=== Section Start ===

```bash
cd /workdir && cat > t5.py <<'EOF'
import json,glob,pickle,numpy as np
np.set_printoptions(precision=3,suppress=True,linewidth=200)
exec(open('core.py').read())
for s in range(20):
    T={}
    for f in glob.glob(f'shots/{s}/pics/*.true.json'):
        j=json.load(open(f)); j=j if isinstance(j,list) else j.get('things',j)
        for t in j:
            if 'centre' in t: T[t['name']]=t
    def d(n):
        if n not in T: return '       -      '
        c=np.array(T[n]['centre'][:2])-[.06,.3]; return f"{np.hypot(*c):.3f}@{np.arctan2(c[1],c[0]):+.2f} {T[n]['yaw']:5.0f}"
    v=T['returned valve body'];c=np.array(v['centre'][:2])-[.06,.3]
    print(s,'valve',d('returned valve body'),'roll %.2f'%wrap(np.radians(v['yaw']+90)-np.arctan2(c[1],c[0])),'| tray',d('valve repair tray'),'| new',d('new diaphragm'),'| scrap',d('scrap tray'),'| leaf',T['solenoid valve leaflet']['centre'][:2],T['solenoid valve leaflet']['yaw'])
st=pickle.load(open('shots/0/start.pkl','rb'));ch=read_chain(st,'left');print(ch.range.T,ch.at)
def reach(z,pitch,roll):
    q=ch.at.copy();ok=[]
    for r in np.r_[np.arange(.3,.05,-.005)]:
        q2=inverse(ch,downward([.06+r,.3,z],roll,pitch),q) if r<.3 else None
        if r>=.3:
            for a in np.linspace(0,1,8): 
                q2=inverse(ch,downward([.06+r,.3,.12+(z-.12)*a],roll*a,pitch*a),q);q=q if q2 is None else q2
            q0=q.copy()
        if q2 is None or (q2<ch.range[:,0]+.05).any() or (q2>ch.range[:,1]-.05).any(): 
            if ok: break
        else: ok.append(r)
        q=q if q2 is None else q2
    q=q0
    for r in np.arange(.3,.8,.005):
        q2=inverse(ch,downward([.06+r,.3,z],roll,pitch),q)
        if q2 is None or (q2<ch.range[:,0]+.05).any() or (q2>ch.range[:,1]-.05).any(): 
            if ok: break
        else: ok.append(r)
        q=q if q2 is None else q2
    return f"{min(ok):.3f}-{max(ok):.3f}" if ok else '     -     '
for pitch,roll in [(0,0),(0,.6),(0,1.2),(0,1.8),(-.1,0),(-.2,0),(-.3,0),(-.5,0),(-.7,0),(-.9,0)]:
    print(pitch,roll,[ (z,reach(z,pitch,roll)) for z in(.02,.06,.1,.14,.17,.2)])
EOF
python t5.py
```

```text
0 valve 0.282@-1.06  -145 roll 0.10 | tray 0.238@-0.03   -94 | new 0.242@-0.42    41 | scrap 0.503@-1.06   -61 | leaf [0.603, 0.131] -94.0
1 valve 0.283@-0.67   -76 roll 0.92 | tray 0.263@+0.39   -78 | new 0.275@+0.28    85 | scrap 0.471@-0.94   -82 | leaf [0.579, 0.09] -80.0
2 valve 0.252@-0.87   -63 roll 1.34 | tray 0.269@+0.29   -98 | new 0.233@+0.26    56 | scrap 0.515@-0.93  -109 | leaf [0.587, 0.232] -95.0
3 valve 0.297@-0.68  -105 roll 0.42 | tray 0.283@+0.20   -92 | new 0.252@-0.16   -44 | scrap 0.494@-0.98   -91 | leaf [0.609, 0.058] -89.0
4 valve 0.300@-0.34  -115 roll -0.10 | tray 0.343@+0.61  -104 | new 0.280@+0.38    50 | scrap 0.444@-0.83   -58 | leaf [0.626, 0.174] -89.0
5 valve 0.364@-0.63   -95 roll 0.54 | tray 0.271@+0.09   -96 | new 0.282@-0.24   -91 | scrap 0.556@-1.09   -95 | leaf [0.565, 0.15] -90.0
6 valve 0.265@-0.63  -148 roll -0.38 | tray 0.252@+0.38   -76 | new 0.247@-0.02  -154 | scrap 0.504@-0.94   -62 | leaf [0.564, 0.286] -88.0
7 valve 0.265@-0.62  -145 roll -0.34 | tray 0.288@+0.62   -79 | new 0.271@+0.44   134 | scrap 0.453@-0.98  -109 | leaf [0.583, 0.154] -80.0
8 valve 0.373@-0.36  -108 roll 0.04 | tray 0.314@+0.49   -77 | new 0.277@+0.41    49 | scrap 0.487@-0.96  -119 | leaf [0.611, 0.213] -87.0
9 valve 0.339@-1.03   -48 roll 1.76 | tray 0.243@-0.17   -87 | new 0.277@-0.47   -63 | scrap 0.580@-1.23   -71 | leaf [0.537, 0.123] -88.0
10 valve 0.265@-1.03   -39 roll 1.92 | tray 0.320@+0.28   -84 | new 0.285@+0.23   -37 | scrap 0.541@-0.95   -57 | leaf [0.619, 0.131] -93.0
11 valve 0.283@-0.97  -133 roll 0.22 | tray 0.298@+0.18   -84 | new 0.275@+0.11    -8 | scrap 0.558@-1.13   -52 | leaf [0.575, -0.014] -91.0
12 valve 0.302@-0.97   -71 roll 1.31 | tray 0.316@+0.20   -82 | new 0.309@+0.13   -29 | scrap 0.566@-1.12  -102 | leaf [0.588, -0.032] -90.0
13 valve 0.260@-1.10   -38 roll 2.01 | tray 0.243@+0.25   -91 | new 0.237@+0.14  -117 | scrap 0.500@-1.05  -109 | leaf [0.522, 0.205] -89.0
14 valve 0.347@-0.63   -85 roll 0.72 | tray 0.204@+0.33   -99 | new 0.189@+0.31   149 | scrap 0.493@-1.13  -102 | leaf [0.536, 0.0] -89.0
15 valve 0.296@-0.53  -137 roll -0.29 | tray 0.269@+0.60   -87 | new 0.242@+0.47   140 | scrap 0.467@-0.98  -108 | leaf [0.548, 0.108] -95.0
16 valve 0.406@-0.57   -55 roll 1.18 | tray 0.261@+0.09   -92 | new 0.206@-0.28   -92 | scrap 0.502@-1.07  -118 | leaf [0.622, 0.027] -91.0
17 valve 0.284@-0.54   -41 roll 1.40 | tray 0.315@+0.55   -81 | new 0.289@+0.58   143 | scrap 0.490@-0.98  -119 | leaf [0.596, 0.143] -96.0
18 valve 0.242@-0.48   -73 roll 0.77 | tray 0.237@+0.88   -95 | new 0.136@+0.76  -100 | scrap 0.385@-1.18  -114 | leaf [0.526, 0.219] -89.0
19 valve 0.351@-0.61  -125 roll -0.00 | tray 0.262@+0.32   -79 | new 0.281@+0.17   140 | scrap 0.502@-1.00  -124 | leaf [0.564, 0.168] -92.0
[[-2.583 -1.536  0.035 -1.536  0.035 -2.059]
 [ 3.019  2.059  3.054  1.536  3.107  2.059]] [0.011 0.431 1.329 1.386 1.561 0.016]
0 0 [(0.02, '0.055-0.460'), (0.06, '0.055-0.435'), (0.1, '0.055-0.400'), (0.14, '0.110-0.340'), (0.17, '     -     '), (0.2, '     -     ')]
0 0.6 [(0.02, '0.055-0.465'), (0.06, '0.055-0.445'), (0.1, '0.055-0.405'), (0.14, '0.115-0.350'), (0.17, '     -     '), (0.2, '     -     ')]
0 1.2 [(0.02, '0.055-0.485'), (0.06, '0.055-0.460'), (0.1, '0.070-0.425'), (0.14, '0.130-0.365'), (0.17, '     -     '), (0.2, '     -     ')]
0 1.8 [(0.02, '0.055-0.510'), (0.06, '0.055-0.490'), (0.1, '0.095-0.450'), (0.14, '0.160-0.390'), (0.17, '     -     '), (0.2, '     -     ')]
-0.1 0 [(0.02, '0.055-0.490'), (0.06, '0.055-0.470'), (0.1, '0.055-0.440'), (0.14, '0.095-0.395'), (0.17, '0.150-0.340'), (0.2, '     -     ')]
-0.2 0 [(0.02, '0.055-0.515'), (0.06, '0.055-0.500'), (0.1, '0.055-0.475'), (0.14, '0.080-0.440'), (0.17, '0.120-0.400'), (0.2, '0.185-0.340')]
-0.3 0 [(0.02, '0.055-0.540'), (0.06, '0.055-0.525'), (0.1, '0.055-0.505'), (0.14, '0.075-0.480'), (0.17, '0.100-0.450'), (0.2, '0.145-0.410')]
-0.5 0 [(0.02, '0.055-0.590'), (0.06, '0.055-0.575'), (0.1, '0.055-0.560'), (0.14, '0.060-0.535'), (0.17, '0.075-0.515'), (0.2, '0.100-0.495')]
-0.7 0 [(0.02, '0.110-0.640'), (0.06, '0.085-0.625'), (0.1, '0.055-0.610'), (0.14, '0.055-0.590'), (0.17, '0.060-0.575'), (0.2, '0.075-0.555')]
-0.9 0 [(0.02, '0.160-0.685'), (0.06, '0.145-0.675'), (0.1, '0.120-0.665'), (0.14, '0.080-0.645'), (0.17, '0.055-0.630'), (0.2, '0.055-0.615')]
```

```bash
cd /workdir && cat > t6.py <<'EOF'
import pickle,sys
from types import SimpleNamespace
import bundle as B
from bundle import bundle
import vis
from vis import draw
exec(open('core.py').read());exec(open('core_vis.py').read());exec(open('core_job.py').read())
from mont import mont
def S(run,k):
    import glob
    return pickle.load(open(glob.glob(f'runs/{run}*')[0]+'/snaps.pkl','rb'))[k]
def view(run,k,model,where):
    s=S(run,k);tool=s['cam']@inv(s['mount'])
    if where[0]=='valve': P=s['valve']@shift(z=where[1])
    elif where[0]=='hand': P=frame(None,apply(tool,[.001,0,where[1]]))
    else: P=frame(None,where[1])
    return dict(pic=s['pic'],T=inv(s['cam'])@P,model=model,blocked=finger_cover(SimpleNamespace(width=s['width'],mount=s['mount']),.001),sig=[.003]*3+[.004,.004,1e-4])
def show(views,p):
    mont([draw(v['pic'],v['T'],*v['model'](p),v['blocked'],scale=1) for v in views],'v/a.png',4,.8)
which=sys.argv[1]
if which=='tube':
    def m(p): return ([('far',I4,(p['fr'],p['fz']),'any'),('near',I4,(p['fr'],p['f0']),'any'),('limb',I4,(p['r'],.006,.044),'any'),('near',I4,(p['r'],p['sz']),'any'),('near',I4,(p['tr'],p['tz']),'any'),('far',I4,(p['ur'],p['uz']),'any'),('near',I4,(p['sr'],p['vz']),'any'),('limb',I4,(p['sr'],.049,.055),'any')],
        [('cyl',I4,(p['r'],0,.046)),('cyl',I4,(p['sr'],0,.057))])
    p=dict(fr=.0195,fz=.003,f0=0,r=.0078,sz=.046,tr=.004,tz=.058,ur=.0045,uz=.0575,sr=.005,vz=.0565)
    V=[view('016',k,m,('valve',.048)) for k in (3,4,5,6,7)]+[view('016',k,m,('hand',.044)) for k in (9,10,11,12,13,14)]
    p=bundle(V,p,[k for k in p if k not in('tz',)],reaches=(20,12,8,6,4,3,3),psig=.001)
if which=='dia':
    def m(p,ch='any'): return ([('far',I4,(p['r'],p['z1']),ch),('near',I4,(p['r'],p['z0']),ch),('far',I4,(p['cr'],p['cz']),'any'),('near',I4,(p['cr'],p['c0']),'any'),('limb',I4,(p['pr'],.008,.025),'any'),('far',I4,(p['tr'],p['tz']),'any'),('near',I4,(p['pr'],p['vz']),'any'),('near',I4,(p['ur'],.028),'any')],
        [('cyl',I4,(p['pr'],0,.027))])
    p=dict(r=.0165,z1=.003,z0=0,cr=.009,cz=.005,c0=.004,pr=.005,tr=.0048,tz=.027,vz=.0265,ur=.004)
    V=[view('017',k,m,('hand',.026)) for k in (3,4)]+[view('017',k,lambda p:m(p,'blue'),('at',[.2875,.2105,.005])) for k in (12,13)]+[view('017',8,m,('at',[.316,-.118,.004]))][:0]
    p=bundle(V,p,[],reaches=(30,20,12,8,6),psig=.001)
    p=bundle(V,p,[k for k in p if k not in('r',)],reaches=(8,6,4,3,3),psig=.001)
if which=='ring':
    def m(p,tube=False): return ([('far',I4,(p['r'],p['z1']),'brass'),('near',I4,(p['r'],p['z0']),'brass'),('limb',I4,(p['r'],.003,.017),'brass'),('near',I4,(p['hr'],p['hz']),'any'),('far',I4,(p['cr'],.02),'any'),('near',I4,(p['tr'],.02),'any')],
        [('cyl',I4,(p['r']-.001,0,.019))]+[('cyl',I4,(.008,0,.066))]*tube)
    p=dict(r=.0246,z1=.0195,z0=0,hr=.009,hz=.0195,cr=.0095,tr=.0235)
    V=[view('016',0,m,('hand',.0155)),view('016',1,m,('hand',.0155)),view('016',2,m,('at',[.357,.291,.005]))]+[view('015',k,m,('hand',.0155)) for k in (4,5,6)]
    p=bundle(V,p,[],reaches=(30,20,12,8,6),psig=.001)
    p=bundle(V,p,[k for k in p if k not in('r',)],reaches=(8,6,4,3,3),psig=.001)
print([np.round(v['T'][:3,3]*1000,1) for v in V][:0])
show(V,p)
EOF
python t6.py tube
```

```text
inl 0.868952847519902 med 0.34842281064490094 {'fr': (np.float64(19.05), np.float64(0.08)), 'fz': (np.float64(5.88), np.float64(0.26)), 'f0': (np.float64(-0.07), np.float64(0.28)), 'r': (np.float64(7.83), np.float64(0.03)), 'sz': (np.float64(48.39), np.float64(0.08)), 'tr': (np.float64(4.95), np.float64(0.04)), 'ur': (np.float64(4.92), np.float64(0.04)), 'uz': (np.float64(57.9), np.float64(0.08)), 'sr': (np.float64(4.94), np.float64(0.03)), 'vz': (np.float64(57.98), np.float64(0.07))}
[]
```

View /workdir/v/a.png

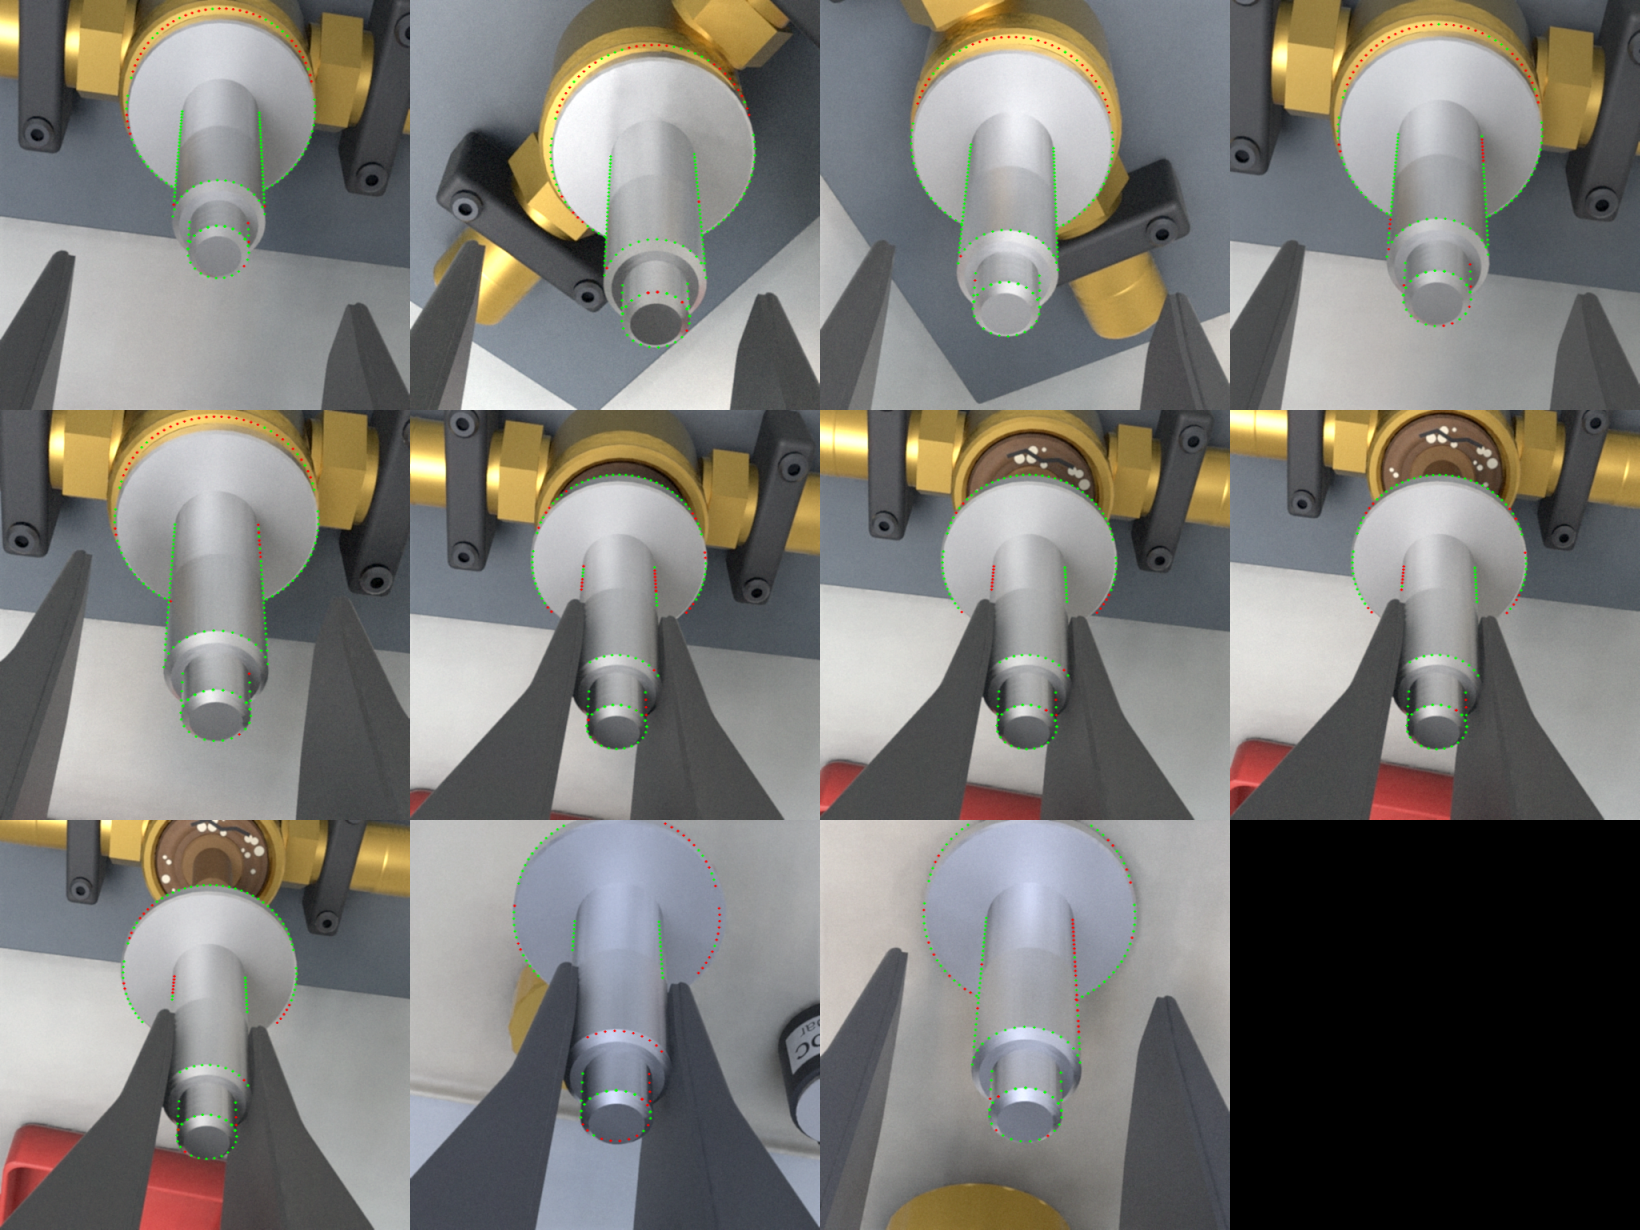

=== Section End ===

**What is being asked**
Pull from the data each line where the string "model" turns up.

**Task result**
def view(run,k,model,where):
    return dict(pic=s['pic'],T=inv(s['cam'])@P,model=model,blocked=finger_cover(SimpleNamespace(width=s['width'],mount=s['mount']),.001),sig=[.003]*3+[.004,.004,1e-4])
    mont([draw(v['pic'],v['T'],*v['model'](p),v['blocked'],scale=1) for v in views],'v/a.png',4,.8)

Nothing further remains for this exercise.